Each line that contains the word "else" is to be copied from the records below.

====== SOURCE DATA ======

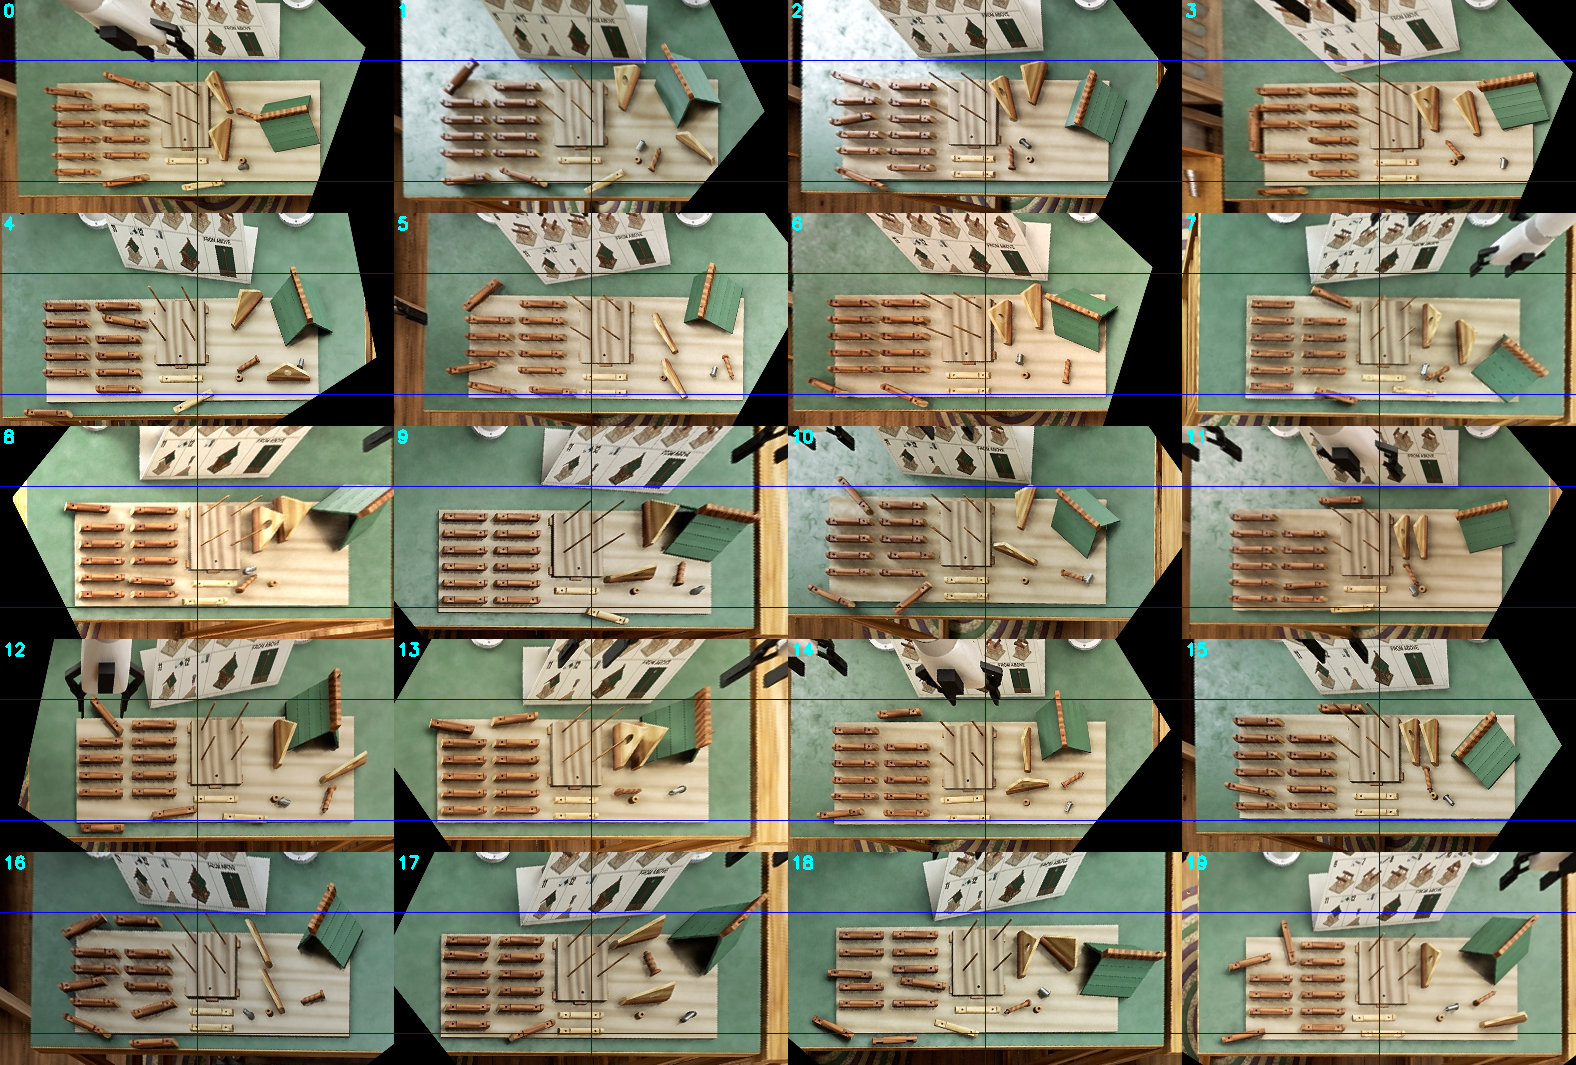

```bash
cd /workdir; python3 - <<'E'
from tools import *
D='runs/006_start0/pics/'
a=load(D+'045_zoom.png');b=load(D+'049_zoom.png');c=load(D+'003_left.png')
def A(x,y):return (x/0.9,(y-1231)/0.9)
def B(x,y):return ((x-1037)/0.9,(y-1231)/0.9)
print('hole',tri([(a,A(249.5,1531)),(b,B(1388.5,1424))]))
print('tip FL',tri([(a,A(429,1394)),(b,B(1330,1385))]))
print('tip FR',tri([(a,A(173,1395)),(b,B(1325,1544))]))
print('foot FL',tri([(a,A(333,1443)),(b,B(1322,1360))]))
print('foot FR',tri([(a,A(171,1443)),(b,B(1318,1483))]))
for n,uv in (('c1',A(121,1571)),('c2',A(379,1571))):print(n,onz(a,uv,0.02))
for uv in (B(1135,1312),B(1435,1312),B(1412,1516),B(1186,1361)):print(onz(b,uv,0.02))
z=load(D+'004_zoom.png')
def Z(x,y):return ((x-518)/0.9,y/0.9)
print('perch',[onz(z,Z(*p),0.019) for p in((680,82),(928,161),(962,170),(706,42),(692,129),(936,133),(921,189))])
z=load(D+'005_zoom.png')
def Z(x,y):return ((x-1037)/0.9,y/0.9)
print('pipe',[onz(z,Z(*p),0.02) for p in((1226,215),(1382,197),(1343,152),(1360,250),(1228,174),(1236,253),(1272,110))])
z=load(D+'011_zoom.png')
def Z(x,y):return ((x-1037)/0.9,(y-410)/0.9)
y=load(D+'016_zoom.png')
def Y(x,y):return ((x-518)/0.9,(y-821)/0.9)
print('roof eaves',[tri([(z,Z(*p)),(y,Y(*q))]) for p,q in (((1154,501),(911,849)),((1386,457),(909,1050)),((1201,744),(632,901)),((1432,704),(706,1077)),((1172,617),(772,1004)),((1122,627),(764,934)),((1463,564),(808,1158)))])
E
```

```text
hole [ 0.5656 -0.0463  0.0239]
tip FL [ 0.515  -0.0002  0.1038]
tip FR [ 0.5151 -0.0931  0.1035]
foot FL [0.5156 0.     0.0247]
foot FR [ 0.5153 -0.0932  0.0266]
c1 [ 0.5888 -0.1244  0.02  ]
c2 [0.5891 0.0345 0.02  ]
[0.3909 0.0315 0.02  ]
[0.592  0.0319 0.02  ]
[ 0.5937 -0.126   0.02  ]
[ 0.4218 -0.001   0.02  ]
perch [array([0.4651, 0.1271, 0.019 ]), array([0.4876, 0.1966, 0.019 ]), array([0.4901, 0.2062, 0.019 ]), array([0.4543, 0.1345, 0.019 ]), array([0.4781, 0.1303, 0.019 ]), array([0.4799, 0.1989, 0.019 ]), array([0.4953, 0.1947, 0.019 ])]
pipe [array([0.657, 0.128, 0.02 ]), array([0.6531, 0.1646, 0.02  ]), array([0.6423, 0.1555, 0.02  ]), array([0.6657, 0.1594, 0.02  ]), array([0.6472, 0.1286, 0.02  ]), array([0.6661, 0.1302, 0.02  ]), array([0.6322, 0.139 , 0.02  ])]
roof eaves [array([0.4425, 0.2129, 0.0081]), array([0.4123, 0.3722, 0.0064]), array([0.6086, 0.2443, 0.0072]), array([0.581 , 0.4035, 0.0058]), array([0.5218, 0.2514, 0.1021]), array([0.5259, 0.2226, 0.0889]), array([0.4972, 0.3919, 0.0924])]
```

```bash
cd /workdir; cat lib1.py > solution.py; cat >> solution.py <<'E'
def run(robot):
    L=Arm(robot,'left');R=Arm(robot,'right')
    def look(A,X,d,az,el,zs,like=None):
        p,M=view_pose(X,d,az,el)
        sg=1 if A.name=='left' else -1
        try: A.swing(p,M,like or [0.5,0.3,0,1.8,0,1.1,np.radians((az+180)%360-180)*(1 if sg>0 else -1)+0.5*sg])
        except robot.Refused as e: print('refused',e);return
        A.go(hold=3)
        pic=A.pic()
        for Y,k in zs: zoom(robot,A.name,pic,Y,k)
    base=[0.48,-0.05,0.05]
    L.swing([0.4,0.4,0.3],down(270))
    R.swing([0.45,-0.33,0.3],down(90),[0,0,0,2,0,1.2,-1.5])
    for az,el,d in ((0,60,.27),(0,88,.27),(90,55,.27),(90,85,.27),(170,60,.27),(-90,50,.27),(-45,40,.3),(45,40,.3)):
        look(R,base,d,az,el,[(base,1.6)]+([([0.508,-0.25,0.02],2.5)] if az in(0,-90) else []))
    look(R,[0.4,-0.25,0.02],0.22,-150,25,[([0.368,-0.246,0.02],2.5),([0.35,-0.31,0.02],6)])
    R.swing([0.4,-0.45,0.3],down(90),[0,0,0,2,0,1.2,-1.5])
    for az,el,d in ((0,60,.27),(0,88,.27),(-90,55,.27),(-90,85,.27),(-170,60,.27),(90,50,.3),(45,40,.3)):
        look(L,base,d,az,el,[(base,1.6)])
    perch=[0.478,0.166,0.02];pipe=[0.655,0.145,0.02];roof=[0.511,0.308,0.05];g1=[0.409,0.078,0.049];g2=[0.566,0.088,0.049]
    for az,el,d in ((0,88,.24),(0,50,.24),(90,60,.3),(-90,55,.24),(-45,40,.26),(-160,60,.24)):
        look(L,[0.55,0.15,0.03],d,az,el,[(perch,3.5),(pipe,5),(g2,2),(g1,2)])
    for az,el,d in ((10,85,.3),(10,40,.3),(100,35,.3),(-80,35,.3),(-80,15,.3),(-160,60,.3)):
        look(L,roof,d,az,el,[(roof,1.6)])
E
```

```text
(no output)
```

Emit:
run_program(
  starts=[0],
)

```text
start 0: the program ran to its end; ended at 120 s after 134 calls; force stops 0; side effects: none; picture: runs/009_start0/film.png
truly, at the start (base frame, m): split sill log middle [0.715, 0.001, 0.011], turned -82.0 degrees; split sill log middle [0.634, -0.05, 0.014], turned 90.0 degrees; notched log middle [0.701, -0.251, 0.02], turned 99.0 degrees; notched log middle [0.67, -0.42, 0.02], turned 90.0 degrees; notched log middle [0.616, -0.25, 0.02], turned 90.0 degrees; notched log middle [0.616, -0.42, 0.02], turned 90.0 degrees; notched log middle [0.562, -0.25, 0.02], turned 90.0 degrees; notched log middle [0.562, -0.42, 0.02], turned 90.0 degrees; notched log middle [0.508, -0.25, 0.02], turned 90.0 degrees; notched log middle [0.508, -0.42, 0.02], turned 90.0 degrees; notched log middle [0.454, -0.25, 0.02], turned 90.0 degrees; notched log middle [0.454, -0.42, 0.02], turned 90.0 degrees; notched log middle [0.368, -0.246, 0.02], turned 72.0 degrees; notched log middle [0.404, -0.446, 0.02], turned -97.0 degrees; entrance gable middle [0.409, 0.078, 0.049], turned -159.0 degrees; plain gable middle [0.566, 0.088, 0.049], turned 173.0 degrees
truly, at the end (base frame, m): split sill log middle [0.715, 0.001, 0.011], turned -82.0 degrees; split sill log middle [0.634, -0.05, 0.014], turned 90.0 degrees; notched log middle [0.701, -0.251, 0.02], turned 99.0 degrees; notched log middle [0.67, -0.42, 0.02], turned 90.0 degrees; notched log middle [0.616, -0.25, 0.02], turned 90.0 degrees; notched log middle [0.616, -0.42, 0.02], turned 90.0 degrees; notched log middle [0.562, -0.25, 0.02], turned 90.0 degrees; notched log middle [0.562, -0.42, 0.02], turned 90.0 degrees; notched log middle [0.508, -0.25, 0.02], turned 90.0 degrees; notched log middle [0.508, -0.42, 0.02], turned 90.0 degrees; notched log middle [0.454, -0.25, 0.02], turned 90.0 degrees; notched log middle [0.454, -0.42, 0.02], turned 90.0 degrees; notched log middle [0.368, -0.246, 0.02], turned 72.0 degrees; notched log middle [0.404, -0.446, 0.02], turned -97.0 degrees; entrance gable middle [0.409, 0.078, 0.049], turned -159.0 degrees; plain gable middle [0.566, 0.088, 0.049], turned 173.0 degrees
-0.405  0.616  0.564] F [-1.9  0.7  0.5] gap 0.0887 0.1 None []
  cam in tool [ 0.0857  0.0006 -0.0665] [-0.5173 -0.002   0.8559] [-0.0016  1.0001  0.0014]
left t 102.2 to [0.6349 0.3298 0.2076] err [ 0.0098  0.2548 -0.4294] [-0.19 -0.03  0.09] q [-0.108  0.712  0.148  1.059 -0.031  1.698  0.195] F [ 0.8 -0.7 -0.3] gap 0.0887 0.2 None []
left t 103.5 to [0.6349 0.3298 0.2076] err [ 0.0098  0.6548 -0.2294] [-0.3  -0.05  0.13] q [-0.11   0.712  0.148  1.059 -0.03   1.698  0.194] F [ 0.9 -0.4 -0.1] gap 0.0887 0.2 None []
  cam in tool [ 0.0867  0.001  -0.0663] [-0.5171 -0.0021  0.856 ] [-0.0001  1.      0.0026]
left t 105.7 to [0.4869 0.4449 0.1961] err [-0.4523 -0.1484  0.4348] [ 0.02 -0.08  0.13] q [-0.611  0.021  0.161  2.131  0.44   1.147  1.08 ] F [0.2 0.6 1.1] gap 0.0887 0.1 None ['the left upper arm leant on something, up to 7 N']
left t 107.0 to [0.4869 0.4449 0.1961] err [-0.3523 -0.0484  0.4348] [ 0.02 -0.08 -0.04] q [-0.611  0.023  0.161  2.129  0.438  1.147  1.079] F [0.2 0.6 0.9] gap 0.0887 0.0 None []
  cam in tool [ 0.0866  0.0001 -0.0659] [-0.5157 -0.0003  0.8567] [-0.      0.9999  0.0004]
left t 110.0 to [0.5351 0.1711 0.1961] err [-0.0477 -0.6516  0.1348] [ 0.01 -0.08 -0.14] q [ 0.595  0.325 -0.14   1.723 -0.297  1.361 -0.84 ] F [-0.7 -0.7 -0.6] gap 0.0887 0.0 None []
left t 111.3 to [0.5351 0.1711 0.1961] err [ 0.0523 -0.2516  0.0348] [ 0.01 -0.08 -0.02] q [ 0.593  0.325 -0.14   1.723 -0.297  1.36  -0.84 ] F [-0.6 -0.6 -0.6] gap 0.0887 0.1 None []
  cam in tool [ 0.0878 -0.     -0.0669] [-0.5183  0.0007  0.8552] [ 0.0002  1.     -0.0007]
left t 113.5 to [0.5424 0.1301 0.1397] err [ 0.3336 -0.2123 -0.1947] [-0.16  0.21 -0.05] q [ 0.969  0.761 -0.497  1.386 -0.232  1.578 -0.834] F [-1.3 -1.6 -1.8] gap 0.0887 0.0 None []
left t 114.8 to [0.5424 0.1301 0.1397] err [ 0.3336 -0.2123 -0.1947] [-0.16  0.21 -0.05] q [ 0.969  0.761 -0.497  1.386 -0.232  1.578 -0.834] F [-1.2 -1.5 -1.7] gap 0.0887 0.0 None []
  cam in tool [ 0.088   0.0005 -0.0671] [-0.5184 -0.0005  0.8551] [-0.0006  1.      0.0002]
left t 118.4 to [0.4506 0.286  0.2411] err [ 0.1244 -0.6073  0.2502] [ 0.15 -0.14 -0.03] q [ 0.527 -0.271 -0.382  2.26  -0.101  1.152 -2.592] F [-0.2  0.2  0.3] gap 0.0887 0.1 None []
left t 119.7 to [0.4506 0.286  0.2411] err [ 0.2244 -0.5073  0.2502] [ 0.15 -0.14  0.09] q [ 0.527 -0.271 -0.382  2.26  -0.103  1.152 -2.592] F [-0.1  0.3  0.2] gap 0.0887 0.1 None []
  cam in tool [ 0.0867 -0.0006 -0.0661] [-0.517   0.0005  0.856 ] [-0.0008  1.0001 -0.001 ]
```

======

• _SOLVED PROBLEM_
        sg=1 if A.name=='left' else -1
        try: A.swing(p,M,like or [0.5,0.3,0,1.8,0,1.1,np.radians((az+180)%360-180)*(1 if sg>0 else -1)+0.5*sg])
        look(R,base,d,az,el,[(base,1.6)]+([([0.508,-0.25,0.02],2.5)] if az in(0,-90) else []))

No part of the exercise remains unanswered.